Rasha Jarhum*, Robert Hoppe

*Corresponding author for this work

    Research output: Chapter in Book/Report/Conference proceedingChapterAcademicpeer-review

    2 Citations (Scopus)

    Abstract

    Examining the portability of the Advocacy Coalition Framework (ACF) for understanding public policymaking in incomplete states characterized by competitive autocracy and deep poverty, this paper tells the story of struggles around setting rules for a minimum age for (womens’) marriage in Yemen.
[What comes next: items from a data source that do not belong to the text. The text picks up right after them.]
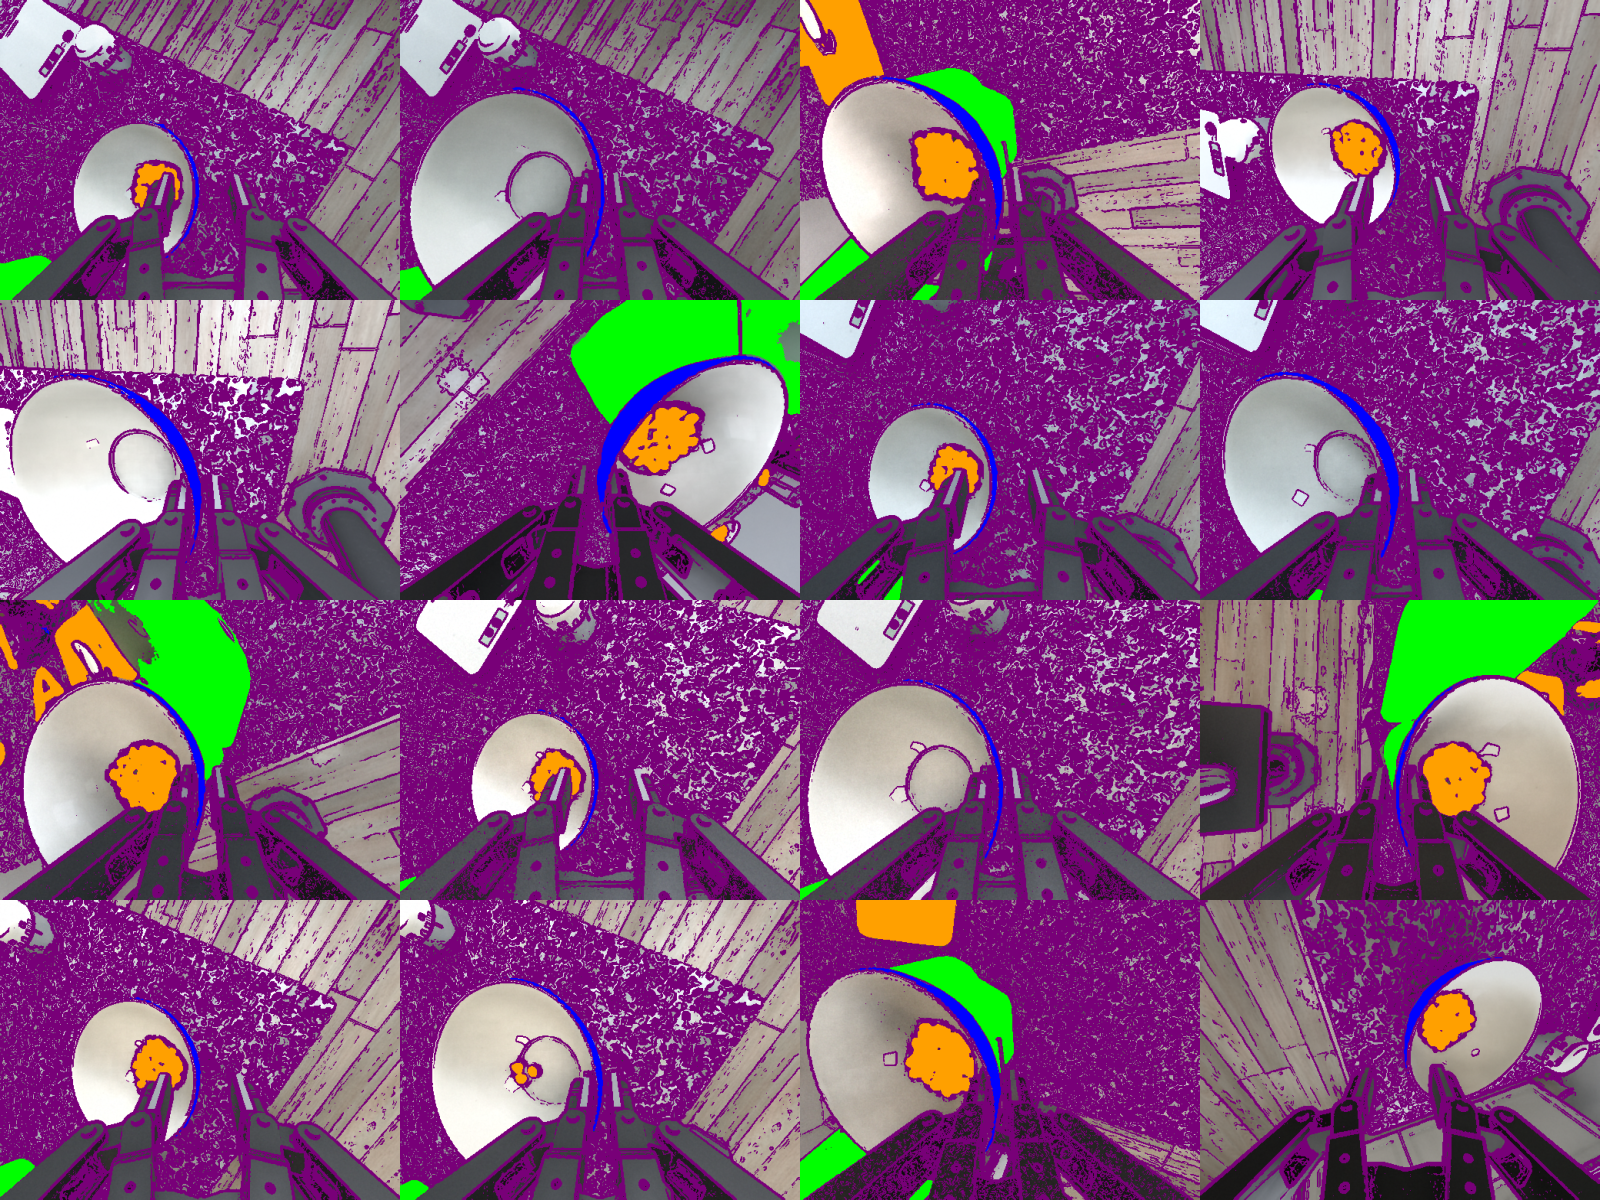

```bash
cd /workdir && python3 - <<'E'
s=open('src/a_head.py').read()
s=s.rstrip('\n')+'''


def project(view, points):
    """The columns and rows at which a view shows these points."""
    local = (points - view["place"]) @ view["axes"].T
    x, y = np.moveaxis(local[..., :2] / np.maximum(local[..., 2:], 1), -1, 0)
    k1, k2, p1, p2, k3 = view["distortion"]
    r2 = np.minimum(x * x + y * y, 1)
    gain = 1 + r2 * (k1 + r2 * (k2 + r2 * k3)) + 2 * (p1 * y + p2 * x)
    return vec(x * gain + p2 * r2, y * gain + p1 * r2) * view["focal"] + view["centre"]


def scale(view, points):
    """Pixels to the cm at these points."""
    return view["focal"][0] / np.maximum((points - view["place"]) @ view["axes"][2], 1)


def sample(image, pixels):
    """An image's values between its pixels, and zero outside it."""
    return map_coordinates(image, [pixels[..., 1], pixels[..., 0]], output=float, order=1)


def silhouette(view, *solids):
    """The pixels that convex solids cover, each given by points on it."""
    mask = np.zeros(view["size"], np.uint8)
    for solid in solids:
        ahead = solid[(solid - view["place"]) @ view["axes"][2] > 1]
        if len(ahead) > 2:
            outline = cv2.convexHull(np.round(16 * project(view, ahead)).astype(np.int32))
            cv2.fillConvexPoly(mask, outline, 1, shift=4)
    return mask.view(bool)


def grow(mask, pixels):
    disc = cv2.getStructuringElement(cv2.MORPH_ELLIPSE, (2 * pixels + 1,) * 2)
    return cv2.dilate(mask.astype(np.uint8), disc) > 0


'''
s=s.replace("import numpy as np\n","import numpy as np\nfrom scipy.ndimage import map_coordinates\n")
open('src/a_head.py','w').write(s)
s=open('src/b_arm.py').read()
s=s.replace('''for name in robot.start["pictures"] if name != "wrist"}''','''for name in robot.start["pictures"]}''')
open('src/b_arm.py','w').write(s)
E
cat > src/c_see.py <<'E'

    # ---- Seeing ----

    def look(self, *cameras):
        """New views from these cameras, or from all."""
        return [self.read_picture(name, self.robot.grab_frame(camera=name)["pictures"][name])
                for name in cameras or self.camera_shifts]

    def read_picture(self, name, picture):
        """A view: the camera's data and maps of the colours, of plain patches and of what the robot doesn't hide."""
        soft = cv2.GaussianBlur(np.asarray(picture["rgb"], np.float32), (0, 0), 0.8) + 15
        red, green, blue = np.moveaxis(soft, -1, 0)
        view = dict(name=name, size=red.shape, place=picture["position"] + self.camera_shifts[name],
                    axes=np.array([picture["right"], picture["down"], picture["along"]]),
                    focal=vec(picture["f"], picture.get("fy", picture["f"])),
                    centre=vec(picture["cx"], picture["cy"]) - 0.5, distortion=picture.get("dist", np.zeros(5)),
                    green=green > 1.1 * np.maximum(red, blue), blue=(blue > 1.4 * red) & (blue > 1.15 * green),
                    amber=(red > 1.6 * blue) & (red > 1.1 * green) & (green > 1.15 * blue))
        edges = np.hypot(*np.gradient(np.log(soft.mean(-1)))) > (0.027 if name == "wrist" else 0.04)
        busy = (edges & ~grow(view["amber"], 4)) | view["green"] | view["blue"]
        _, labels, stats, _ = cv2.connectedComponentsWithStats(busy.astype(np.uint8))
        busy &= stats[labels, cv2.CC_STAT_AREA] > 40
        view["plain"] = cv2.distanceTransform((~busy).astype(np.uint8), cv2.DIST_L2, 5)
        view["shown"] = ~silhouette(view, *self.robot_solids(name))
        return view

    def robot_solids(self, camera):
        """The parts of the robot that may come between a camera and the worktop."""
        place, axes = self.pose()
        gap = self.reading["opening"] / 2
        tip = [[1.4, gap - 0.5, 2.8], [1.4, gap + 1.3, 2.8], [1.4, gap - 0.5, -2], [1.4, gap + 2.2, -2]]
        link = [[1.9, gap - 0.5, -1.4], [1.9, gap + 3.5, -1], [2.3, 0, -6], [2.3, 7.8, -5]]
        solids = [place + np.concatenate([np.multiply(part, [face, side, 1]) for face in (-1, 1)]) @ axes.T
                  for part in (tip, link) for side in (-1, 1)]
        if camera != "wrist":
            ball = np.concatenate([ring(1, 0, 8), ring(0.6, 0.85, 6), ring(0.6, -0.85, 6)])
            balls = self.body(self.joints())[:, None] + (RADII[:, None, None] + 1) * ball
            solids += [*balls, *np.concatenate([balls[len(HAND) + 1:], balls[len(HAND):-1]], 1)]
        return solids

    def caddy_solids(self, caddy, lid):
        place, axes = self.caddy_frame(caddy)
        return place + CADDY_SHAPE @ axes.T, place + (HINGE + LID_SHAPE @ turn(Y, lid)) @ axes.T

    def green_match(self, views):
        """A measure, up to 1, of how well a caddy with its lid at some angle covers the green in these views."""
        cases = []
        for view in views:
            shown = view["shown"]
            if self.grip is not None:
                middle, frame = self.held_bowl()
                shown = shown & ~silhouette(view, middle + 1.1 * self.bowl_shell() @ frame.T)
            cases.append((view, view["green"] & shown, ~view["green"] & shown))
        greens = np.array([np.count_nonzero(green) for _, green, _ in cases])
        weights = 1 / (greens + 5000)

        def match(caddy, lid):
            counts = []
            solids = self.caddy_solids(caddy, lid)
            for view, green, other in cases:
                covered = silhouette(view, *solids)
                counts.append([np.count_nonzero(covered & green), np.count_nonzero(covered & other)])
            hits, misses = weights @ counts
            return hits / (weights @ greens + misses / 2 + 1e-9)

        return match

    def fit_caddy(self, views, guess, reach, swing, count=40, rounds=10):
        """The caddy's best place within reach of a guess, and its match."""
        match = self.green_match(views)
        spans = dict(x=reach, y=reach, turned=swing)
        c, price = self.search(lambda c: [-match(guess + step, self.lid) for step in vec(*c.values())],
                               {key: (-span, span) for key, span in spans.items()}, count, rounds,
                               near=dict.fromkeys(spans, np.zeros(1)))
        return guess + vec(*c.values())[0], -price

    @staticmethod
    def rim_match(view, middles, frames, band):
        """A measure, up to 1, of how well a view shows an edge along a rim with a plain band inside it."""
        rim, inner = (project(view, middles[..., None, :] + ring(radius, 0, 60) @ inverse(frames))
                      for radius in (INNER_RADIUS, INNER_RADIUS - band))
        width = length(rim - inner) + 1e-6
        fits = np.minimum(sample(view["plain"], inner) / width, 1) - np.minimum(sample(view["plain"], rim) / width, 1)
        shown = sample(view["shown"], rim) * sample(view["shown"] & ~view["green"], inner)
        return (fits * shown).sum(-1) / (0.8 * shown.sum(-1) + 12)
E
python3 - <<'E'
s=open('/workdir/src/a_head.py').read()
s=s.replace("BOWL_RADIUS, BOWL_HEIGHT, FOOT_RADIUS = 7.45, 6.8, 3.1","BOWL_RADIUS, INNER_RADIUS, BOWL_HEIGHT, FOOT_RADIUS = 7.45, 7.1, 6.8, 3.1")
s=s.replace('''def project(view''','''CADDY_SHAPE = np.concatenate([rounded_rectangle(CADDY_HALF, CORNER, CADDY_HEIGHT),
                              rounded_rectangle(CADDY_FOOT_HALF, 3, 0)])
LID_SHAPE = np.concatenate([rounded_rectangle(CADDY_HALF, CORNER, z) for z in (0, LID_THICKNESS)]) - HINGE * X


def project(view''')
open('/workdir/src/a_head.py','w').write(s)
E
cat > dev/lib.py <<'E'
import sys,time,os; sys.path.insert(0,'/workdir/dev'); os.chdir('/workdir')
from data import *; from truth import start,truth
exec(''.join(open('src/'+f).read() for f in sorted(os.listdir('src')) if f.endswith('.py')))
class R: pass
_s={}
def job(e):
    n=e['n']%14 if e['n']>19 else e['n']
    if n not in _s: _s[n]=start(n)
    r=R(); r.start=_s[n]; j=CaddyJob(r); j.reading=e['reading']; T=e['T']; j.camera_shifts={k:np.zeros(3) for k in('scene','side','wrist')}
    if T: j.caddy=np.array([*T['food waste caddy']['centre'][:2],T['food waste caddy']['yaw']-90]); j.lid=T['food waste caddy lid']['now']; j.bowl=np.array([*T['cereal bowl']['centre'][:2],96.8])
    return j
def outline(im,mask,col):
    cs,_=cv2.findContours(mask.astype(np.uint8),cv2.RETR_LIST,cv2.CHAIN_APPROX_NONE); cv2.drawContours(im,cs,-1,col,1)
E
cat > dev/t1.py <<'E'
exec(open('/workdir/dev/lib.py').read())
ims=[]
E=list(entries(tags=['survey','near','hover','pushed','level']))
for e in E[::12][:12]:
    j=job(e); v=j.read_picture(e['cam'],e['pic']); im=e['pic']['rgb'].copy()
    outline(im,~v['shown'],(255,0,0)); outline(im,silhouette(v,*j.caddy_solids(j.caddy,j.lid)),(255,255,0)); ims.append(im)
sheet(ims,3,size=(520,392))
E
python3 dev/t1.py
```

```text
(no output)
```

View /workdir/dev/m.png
It shows how the ‘unification’ of North and South Yemen entailed a legal harmonization process that rolled back South’s women emancipation policies that stipulated a woman’s consent to marry and prohibited early marriage (=18 years), and reintroduced Islamist policies, defending informal patriarchal family traditions that enabled child marriages (=15 years) under male guardianship. Yet, surprisingly, the Yemenite variety of the Arab Uprisings of 2011 led to an externally brokered two-year transition period (March, 2013-January, 2014) in which a ʼnational dialogue’ opened new venues and a window of opportunity for women civil society organizations to influence decision-making on a new constitution. The ‘devil shift’, unproductive debate between the pro- and anti-early marriage advocacy coalitions was, for a brief period, de-escalated and reframed in a new, piously modern Islamic ‘post-Islamist’ discourse expressive of both Islamic and womens’ rights positions; and appeared to result in a shared, enlightened, yet Shariah-compatible stance for a flexible 18-year minimum age standard. The opportunity to anchor this compromise in the new constitution was lost, however, when Yemen politics spiralled (back) increasingly into civil and proxy warfare. This history of failed policy change clarifies the possibilities, but also some serious limitations of the ACF as implicitly based on a western, liberal-democratic assumption of ‘politics as struggle over policy between adversaries’, instead of ‘politics as struggle of power and identities between enemies’.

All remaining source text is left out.